I often reflect back and reminisce my time in the jungle and realize how much of what I developed into is still with me here and now. By that, I mean all the habits I brought back with me. The habits that I didn’t know I had developed.
One of the loudest sounds one hears in the jungle is the sound that of a twig breaking under one’s foot. It usually happens at the worst possible moments. It happens to almost everyone. It’s a sound that is always followed by a look that says, “What the fuck? Are you trying to get us killed?” kind of look from the rest of the crew.
The old timers were completely used to finding the twigs that would make those sounds. They were also experts in finding the best camouflaged booby traps, too. They would even show us how to spot them by making those damn fishing line traps that would have killed the unknowing. Every time I’d go out on a walk and unintentionally step on a twig and break it, a chill runs down my back, even today.
The worst sound that I remember is the one that will haunt me for the rest of my life. It is a sound that some would prefer over the other kinds of noises. I didn’t know that I had developed this anxiety causing phenomena until it was brought to my attention by my wife.
One would assume that the jungle is a very noisy place. I’ve heard that open ocean divers say that under the water is a very noisy place and I assumed that the jungle would be very similar. I couldn’t have been more wrong.

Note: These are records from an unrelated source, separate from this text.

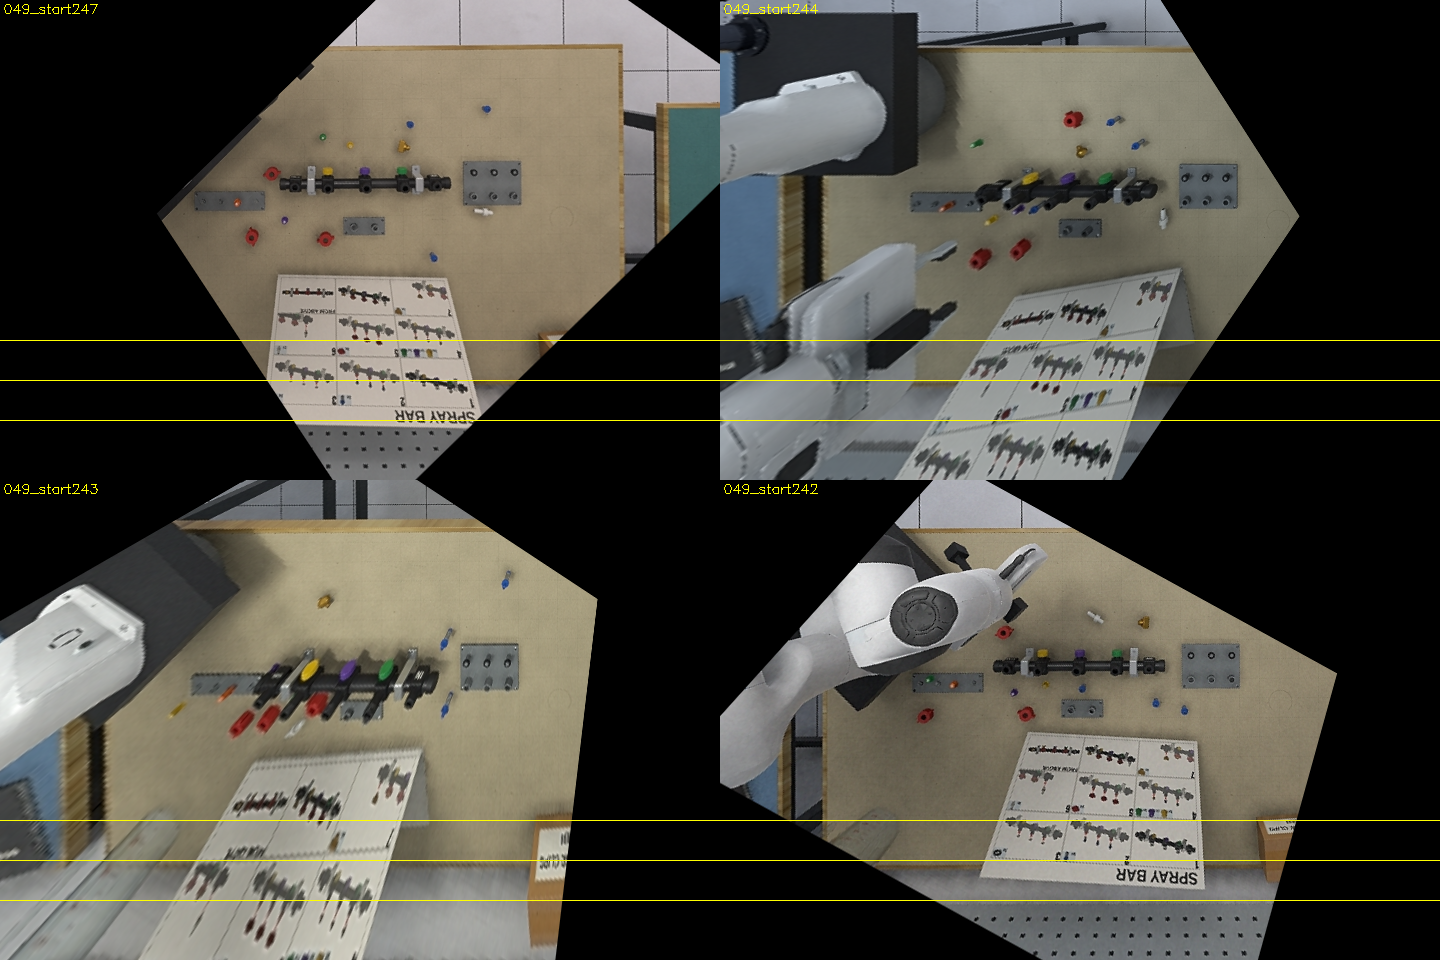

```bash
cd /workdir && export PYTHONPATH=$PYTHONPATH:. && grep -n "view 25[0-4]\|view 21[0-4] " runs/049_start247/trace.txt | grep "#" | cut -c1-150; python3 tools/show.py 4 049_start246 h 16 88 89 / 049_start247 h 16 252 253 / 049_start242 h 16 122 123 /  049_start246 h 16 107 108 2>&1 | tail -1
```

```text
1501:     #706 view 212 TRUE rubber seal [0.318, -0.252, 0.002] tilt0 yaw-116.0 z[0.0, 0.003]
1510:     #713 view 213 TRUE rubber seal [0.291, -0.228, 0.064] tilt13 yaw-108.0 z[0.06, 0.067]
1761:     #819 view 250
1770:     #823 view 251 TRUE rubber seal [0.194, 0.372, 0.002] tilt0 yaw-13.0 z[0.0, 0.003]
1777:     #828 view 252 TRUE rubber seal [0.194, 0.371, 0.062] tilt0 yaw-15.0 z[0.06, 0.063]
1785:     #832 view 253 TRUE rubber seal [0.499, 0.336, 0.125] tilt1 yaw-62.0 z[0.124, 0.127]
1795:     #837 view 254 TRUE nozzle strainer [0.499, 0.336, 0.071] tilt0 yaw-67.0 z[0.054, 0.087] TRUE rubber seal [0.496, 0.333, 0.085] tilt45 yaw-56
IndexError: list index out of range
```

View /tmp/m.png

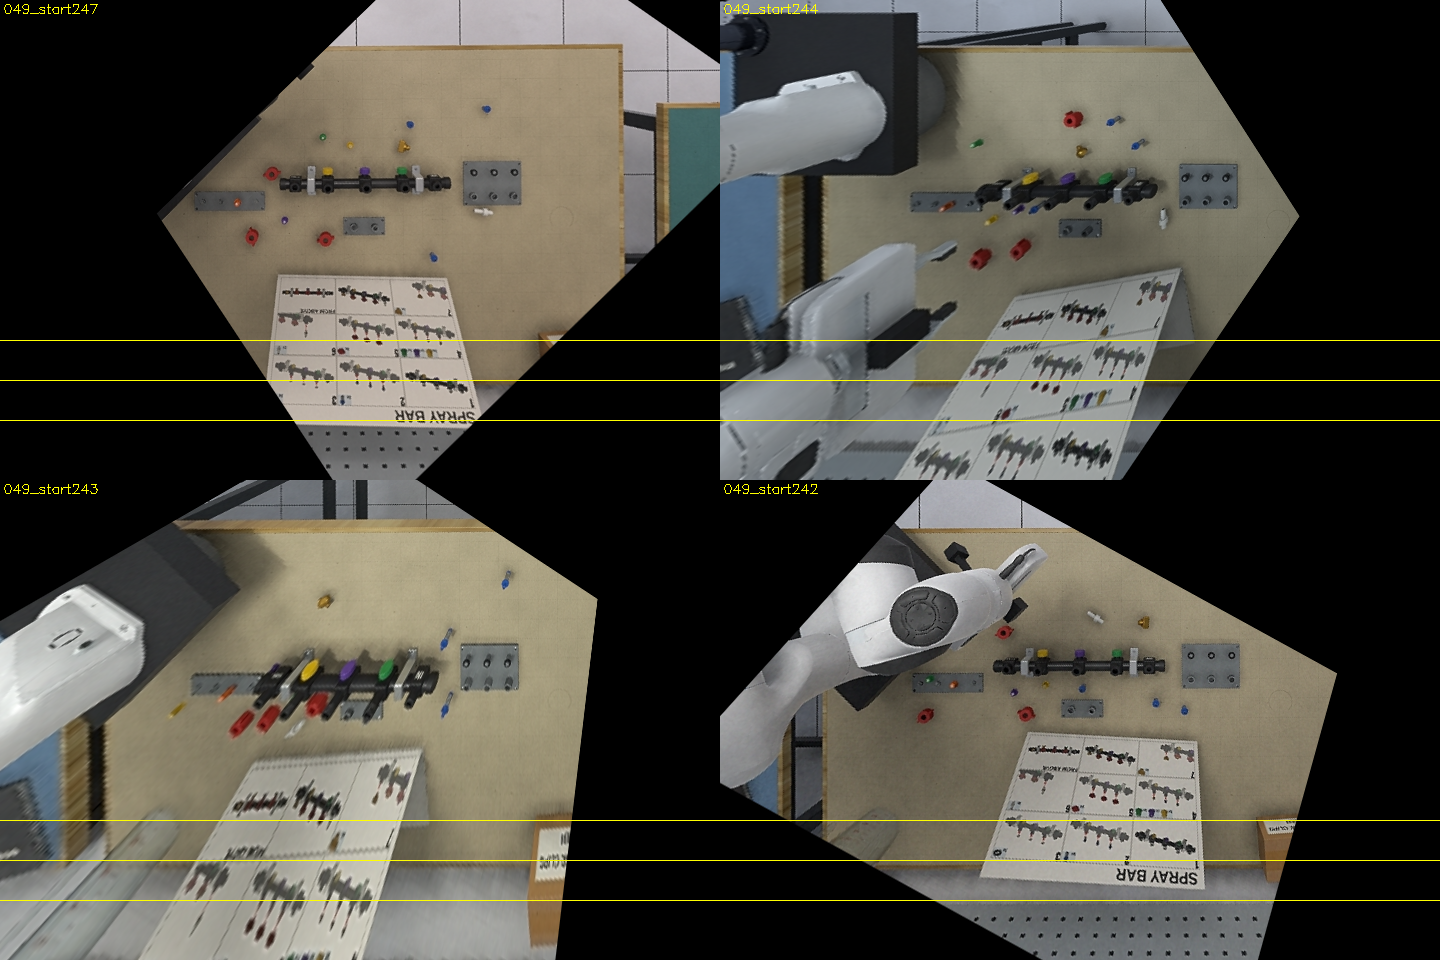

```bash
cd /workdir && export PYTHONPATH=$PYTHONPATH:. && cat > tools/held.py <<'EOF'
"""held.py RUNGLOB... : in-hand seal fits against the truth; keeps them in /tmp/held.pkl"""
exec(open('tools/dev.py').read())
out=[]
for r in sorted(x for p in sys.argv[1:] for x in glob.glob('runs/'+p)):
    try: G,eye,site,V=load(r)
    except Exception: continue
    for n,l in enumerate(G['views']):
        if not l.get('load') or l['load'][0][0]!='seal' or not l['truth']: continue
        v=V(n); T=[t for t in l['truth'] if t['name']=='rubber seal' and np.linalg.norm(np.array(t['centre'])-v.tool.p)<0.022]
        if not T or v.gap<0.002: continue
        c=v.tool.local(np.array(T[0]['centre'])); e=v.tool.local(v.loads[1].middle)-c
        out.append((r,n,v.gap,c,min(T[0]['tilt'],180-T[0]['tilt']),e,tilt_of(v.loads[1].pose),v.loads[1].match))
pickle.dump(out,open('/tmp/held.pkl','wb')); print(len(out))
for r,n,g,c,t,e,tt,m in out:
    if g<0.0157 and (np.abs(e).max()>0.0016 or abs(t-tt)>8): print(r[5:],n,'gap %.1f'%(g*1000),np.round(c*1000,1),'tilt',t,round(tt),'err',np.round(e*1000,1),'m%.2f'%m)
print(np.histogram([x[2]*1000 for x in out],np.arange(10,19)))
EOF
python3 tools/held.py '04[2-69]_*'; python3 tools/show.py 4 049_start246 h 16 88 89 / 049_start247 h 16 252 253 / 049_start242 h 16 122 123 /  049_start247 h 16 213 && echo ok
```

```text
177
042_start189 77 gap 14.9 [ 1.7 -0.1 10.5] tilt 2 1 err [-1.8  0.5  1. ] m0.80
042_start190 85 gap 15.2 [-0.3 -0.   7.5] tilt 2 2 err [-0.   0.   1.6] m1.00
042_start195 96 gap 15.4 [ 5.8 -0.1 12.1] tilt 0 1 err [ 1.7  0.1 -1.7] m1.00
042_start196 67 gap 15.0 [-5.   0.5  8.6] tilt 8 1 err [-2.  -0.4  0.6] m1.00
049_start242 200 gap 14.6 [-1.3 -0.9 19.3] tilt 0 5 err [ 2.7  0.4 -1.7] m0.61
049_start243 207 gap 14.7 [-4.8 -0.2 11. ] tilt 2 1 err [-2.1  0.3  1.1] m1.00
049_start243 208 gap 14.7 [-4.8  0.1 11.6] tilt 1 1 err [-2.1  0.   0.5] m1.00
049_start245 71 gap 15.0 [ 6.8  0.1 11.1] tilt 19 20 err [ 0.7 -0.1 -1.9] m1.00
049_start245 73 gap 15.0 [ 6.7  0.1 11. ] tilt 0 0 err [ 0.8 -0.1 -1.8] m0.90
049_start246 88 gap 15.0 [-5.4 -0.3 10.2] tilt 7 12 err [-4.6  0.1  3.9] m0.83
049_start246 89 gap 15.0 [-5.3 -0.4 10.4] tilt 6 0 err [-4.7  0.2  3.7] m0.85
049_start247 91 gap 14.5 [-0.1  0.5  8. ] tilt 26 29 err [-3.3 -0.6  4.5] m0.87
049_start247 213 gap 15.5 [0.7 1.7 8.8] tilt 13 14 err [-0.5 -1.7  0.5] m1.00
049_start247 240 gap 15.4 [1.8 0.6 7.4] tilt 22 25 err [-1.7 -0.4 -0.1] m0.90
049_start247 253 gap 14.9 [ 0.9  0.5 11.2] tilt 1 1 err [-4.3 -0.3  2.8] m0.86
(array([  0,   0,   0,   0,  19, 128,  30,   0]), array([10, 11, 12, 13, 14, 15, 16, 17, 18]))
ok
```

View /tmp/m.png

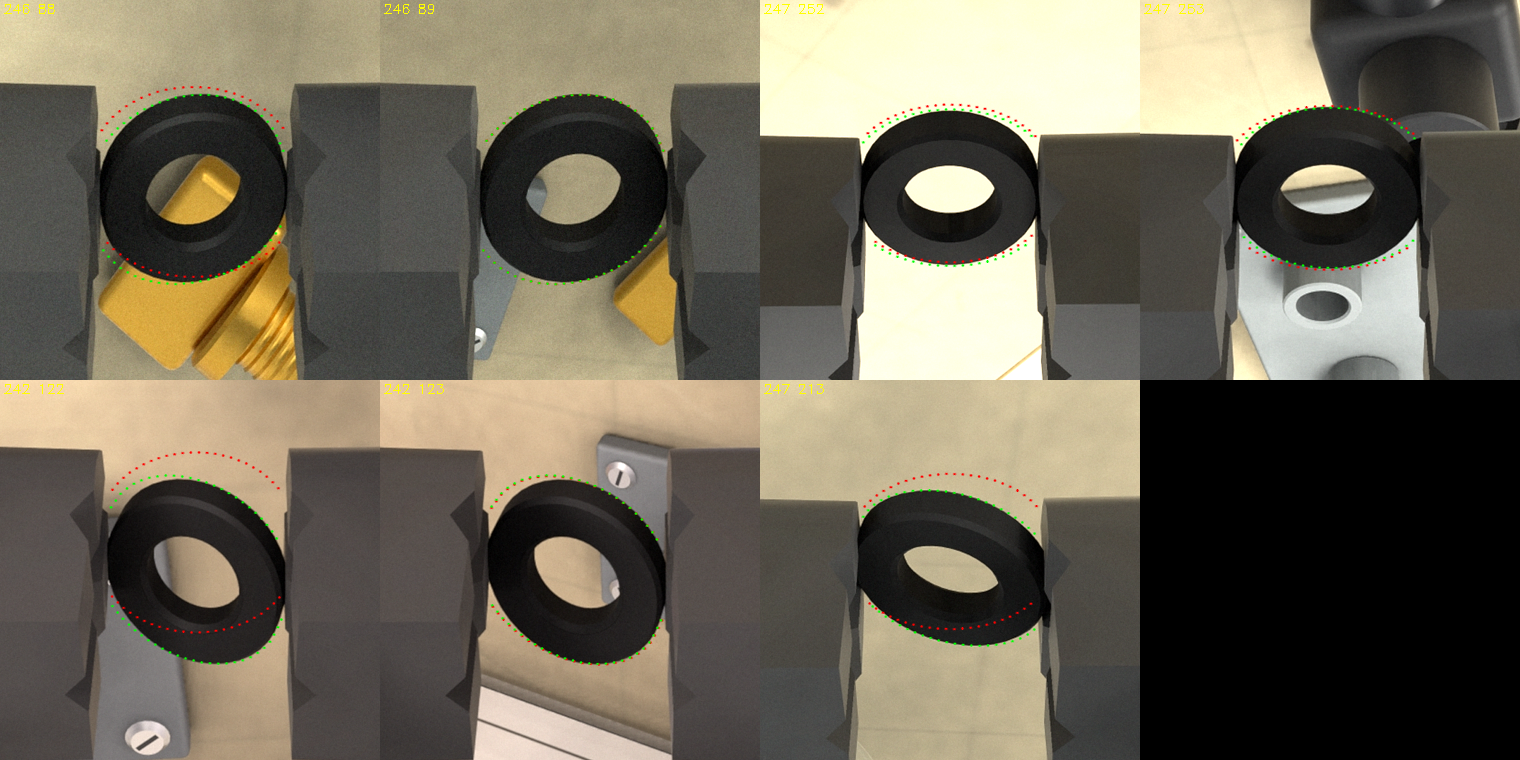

If a predator was nearby, all the animals in the near vicinity becomes silent. When we were out on a job, I expected the local animals went silent to escape detection from us, the presumptive predator.
Every so often, we’d find a suitable place to settle in to wait for the bad guys to come our way. Eventually, the birds would start to sing again and other noises would come up reassuring us that everything was ok, that nothing bad was near. Until all the noises stop.
When all the noises stop, the lack of all auditory sensation is absolutely deafening. It is so loud that it hurts your entire body. It was the sign that said something bad was out there, close.
You wanted to maintain that silence, just like the birds and whatever else that was nearby. That just made it that much harder to tolerate the deafening silence. You’d hear your heartbeat in your ear and that was pretty loud, too, but even if it exploded inside you, you kept it silent.
Only after the first shots rang out, only after your body jerked from the loud explosion from one of the weapons you realize everything went back to normal. Then all the tolerable shouting and the yelling and all the sounds of a firefight finally releases you from the grip of the deafening silence.
I can’t find the strength to keep my house totally quiet like how my wife wants it to. I have to have some sort of ambient noises coming from somewhere. My wife knows the need I have of some sort of noise in our home and I appreciate that. I do my best to return her understanding of my needs, but I know she’ll never know how difficult it is for me to tolerate silence.